Только тогда нужно дальше привести в подвижность душу, чтобы эта самая внутренняя деятельность, разворачивающаяся в математике, распространялась на другие области внутреннего переживания. В этой подвижности души лежит сила для поднятия к имагинативному, инспиративному и интуитивному познанию, о которых часто говорится в этом еженедельнике.
В математике каждый сделанный шаг является внутренне прозрачным. Душа обращается не вовне, чтобы установить существование одного или другого. Она остаётся, конечно, в одной области, которая, хотя и внутренне творчески активна, но через своё собственное существо связана с внешним миром. Математика возникает в душе, но связывает себя только с вынешне-душевным. При подъёме через свободно-творческую духовную деятельность к вышеназванным познавательным-видам приходят к пониманию самого душевного и духовной области, в которой душа живёт.
Гётевское духовное существо было таким, что он не ощущал необходимости самому заниматься математикой, но его познание было само по себе математического рода. Он воспринимал встречающееся во внешней природе, через чистое, просветленное наблюдение, и затем превращал во внутреннем переживании так, что это становилось единством с его душевным существом, как это имеет место с свободно-создаваемыми математическими формулами. Так его мышление о природе стало в самом прекрасном смысле подражанием математического облико-образования. В качестве природо-мыслителя Гёте, не будучи математиком, был математическим духом.

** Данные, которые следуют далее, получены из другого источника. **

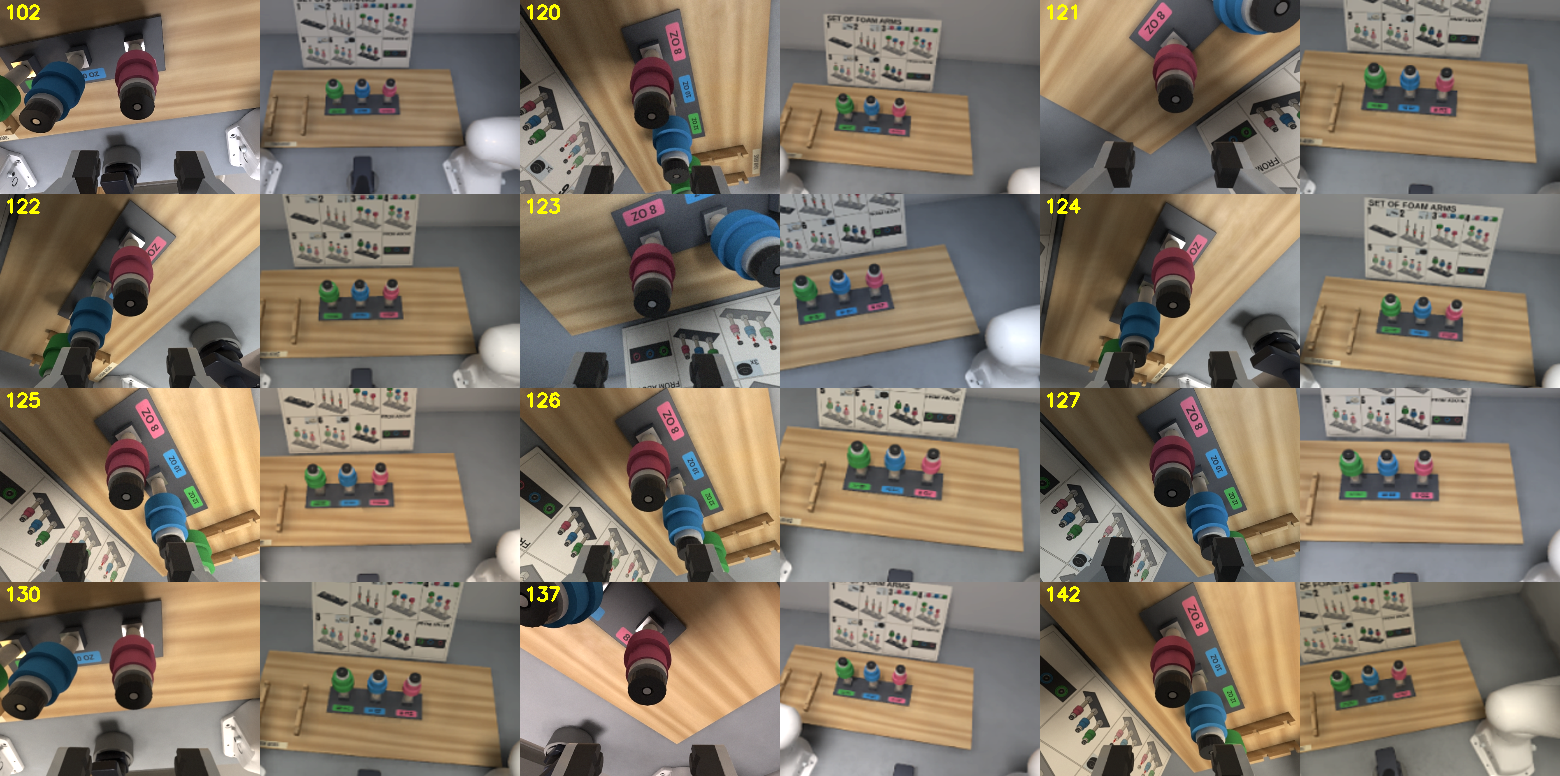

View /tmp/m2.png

Как он говорил во всеуслышание о своём незнании математики, так он всё делал математически-направленно через свой род представления. Об этом можно прочесть в его публикациях, которые заключают его естественнонаучные работы под заголовком «К общему природоведению. Отношение к математике». Там он высказывает, что при любом познании нужно так действовать, «как если бы строгая математика была ответственна за результаты решения.».
Через это направление своего познавательного стремления Гёте был особенно предрасположен истинный род естественнонаучного исследования внести в те научные области, которые нельзя определять через посредство меры, числа и веса, так как они по существу являются не количественными, а качественными. Представление, противопоставляющее себя этому, хочет ограничиваться опирающимся на вес, размер и число, так как оно имеет сущность количественного, а не качественного представления, и за качественным представлением не признаёт научности. Она отказывает Гёте в научности, так как не провидит, как именно строгость исследования, которой она ведь требует там, где применима собственно математика, он использует на тех познавательных полях, где для неё нет места.
Только, когда гётевский мыслительный метод в этом направлении смогут провидеть, возникнет непредвзятое суждение о существовании связи между познанием и искусством. Благодаря этому увидят, какой плодотворный прогресс может принести его род-духа для искусства, как и для науки.